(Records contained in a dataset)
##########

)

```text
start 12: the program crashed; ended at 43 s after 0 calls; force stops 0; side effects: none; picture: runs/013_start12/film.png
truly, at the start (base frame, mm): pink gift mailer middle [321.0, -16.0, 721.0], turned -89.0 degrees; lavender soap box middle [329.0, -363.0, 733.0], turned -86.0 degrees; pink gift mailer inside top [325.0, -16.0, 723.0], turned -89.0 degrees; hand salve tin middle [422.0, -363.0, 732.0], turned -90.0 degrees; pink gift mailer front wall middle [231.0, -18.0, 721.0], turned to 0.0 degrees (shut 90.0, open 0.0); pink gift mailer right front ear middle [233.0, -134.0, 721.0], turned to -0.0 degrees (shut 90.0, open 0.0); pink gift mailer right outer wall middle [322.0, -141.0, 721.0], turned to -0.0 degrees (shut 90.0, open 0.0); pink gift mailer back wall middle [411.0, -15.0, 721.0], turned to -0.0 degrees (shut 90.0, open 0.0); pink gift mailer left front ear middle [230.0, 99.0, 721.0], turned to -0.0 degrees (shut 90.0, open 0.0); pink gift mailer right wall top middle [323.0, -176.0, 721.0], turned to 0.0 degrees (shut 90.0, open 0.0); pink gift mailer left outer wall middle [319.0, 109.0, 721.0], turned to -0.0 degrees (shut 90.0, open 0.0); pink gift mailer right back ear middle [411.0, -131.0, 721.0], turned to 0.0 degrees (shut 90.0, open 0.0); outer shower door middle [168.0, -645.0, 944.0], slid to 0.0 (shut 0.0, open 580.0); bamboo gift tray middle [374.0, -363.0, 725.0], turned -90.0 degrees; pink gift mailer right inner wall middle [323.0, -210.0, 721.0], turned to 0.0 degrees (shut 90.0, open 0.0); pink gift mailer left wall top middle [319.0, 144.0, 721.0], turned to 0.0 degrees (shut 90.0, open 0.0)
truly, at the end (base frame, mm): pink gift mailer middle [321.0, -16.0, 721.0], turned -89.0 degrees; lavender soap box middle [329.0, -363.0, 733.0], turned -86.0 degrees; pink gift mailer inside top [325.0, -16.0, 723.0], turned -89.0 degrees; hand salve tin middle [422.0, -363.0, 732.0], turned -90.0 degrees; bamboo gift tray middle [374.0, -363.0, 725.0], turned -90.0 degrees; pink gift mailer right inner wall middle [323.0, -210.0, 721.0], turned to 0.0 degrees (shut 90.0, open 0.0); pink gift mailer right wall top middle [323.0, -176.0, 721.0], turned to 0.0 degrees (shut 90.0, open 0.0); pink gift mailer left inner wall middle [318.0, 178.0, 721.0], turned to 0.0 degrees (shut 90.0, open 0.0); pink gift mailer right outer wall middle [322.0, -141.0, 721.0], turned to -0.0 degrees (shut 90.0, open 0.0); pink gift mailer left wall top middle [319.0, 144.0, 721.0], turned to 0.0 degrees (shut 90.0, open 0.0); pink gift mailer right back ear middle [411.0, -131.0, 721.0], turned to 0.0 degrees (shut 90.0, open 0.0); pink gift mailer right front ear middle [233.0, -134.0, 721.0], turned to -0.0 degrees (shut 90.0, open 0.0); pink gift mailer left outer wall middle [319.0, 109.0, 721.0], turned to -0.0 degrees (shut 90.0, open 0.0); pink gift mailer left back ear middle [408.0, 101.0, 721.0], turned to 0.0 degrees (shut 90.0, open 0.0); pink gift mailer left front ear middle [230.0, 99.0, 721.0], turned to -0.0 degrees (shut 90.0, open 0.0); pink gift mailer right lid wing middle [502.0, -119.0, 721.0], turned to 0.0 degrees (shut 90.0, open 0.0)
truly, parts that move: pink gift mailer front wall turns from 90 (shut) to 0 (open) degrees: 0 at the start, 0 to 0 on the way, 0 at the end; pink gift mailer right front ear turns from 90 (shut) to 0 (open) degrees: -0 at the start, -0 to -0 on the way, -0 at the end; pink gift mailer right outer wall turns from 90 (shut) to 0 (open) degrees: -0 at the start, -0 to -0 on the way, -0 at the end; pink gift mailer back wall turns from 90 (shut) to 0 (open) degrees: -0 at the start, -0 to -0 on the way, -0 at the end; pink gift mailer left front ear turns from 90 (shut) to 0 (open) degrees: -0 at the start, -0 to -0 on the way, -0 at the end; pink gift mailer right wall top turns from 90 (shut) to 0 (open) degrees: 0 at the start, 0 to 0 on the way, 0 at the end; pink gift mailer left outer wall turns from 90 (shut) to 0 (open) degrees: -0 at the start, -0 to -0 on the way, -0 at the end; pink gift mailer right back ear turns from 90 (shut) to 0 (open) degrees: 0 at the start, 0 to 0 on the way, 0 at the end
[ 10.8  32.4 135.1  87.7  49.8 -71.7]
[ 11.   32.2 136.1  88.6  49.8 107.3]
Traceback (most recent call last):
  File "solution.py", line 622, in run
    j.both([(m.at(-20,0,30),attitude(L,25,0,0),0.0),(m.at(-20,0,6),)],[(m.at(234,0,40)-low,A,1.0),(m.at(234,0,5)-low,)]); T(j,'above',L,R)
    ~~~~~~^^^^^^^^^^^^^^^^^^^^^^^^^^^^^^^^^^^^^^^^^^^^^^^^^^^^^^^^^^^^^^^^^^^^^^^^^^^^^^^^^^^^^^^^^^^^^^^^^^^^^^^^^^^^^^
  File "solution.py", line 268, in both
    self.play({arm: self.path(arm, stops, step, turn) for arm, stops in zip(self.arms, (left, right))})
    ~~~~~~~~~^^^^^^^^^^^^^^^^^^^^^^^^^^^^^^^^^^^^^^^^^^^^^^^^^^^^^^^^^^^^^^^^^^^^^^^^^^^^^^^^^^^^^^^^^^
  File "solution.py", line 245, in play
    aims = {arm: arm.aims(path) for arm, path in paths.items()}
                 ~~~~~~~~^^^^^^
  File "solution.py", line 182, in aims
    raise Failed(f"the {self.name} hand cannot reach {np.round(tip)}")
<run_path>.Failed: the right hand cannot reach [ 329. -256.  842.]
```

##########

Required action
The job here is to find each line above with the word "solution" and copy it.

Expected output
  File "solution.py", line 622, in run
  File "solution.py", line 268, in both
  File "solution.py", line 245, in play
  File "solution.py", line 182, in aims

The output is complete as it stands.